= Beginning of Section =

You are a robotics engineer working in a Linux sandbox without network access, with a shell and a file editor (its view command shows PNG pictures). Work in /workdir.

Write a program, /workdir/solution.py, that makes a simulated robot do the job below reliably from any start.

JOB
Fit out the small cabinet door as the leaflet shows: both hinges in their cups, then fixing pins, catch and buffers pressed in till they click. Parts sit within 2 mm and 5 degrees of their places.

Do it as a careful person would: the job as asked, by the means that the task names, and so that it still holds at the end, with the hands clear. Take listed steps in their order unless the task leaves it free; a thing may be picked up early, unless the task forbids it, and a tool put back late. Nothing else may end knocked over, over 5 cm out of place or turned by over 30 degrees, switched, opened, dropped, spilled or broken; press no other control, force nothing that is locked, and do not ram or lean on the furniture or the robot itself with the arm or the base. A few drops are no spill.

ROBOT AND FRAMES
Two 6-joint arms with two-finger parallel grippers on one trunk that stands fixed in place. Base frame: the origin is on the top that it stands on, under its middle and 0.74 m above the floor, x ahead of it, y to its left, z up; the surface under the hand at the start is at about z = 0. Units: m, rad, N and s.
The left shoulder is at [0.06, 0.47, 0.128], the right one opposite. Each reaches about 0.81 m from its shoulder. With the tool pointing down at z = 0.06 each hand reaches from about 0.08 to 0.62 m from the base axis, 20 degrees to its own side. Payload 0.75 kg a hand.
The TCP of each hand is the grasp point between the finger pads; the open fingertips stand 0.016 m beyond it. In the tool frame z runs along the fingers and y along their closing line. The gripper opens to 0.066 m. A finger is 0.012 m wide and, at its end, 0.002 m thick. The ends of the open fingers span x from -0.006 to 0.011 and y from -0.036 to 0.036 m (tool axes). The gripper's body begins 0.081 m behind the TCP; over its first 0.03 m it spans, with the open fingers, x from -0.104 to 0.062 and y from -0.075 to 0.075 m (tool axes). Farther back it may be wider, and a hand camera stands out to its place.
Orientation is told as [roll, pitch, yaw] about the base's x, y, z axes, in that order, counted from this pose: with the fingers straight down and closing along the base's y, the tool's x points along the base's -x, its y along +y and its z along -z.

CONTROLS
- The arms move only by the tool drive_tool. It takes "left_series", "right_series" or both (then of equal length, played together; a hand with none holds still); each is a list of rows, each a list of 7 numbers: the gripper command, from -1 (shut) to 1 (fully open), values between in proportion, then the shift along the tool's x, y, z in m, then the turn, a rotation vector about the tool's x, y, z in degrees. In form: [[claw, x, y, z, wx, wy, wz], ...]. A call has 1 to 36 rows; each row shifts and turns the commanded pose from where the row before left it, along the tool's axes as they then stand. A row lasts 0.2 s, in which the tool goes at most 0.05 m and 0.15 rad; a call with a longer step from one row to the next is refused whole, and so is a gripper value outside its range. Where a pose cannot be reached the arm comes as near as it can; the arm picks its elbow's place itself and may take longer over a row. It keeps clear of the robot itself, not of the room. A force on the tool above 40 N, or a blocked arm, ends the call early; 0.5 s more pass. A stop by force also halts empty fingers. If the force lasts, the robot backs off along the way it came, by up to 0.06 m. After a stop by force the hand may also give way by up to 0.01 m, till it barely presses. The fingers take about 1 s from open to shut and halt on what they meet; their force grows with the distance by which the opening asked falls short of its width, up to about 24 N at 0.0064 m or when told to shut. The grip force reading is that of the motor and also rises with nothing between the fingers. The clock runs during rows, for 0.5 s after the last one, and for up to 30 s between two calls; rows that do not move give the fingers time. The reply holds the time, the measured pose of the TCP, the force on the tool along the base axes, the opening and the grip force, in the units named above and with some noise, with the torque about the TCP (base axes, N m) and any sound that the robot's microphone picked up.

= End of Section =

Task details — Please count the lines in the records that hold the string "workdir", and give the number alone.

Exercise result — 2